There has been a tremendous surge in interest in this issue with new initiatives to get medical cost data online.

The Centers for Medicare and Medicaid Services released their charges to hospitals for common procedures in May. This followed an in-depth article about dramatic differences in medical bills that was published in Time magazine this March. And both for-profit websites like Healthcare Blue Book and not-for-proft ones like FAIR health are giving people a benchmark for reasonable procedure rates.

In a story for iHealthBeat,I spoke with Victoria Bogatyrenko, the vice president of product and innovation at insurer United HealthCare. That company has been putting both cost and quality data for their providers online so that consumers can browse the options. Bogatyrenko says they'll be analyzing the data from the online tool at the end of the year and have a few questions in mind.

"Of those people who used the tool, did they go to the physician for the service that they were looking for, that they estimated cost for in the tool?" she asks. "Did they switch from their longstanding doctor to a new provider who might have been more cost effective or who might be of higher quality?"

Bogatyrenko says 84 percent of users in recent focus groups say they're very likely to access the data again. More striking, a third of those said using the tool changed their decision about their provider or treatment.
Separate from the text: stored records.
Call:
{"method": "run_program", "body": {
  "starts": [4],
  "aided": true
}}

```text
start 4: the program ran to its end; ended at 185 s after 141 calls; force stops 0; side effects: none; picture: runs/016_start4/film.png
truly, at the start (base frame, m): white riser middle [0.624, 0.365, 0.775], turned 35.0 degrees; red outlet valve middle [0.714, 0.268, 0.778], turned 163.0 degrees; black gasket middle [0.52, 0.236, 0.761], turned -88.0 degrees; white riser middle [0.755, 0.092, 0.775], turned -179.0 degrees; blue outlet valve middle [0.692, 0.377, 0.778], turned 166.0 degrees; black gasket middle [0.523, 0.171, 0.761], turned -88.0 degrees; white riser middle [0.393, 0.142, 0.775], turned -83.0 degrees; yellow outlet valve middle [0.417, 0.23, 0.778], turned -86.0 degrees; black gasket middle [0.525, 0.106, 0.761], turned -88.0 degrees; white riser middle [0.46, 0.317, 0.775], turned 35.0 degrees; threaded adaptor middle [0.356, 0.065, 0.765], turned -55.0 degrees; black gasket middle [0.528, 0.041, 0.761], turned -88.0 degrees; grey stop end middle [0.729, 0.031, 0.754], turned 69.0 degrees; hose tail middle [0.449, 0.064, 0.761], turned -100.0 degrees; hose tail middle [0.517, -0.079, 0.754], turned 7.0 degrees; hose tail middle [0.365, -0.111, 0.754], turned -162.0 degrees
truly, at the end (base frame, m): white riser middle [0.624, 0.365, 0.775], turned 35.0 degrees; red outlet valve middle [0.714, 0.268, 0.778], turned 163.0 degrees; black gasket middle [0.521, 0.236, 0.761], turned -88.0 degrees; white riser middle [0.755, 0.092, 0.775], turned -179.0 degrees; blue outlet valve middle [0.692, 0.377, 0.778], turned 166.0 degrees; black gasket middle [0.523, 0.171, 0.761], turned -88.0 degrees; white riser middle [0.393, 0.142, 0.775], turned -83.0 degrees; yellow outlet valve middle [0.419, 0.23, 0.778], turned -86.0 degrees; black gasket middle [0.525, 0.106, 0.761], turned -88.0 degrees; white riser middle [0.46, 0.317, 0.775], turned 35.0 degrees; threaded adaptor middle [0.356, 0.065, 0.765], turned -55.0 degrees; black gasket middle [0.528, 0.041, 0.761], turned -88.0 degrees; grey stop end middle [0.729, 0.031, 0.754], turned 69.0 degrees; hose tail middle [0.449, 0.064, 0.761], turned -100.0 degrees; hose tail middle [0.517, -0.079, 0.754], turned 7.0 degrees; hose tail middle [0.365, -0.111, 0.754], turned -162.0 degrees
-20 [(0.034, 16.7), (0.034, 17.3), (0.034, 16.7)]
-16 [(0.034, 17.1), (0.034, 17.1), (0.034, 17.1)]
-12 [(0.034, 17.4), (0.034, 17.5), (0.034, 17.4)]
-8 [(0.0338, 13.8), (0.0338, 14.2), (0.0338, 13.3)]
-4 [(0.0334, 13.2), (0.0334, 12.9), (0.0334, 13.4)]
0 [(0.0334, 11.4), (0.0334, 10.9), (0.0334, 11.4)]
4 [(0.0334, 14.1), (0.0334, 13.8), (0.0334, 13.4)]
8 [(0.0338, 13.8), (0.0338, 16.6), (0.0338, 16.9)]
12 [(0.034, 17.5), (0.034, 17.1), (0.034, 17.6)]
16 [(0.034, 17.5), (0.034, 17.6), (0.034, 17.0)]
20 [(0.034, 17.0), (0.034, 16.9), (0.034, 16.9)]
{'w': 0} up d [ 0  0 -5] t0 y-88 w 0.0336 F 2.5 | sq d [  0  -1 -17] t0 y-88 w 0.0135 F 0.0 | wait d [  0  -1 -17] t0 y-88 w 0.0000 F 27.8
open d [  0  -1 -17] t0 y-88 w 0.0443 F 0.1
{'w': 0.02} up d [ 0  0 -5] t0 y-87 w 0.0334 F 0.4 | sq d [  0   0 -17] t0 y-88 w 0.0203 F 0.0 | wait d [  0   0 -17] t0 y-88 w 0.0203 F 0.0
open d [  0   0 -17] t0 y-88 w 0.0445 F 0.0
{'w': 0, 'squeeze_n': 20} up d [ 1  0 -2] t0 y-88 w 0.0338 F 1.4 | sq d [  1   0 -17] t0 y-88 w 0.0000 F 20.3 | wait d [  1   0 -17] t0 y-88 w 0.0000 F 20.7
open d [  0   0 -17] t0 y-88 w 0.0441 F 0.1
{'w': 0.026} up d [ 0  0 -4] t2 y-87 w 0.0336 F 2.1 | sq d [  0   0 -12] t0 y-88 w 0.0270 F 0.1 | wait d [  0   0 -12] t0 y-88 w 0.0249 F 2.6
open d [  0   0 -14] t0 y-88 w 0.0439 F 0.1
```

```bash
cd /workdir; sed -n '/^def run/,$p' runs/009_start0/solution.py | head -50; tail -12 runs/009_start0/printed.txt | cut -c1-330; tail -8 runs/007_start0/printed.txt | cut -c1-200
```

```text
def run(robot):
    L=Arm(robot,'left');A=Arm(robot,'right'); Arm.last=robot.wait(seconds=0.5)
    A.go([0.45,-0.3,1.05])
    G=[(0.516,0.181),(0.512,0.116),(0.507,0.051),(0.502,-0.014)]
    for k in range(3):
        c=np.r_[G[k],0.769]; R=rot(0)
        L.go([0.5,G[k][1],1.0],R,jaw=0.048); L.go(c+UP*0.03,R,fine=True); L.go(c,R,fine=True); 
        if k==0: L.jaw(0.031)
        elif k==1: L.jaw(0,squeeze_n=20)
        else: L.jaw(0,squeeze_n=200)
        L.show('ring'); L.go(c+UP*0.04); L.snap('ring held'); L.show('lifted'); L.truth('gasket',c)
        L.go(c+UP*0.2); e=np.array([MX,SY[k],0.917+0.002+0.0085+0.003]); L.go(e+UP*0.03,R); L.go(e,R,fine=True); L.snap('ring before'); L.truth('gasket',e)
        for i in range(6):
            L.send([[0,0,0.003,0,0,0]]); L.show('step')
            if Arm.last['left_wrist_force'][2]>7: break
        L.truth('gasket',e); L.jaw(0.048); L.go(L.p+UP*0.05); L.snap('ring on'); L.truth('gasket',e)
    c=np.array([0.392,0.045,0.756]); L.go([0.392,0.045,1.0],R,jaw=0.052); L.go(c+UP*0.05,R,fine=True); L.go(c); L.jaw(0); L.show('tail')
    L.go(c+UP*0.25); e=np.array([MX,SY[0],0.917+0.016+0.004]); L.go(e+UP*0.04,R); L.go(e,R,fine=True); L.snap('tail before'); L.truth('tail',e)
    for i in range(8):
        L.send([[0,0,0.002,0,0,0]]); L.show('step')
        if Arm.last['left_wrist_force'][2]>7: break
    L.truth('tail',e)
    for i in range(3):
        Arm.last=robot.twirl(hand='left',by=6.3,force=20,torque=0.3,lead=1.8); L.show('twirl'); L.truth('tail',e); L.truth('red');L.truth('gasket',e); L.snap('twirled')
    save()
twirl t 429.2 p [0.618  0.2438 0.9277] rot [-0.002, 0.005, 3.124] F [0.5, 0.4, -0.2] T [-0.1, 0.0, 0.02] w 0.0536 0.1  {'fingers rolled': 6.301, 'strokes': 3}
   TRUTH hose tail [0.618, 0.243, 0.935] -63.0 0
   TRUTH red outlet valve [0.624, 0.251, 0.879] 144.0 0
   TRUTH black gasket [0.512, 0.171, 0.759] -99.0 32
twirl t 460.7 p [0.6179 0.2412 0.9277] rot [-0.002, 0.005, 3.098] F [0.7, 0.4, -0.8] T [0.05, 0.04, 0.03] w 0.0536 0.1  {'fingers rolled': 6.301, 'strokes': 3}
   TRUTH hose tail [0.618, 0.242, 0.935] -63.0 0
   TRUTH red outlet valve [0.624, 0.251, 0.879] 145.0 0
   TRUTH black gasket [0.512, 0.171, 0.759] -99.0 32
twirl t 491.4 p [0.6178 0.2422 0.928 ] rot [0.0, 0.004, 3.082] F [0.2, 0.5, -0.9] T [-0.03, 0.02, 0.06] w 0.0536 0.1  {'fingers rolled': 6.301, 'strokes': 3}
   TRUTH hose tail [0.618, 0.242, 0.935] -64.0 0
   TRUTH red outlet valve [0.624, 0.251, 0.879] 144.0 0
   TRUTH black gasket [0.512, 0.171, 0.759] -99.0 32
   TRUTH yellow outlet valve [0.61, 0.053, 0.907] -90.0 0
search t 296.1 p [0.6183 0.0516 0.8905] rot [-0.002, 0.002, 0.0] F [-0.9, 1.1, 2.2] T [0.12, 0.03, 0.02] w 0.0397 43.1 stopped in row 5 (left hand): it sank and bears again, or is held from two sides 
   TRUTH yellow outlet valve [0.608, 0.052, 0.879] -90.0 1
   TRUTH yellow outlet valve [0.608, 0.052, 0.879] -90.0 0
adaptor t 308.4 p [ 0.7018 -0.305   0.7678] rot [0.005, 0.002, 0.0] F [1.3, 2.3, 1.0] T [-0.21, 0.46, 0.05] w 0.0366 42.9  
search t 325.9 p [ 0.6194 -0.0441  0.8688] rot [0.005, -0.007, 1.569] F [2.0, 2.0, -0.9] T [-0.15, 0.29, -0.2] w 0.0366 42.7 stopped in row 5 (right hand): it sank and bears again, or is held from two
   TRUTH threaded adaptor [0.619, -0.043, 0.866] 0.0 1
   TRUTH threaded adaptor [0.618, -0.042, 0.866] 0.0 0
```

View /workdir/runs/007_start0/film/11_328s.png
Still, recent testimony to a US Senate Committee on Finance hearing about medical bills suggested cost transparency alone won't be enough to rein in the price of health care.

Steven Brill whose article in Time Magazine helped prompt the hearing told senators, "While transparency starts the conversation about prices ... it's only a start."

UCLA's Health Policy Center director Jerry Kominski told me earlier this month that he is skeptical that cost data alone will drive health care costs down. But he says the more transparency there is, the less medical billing will feel like a "mysterious and black box process."
And Kominski says it is sure to achieve another important goal: Increasing consumers' confidence in how their health care dollars are being spent.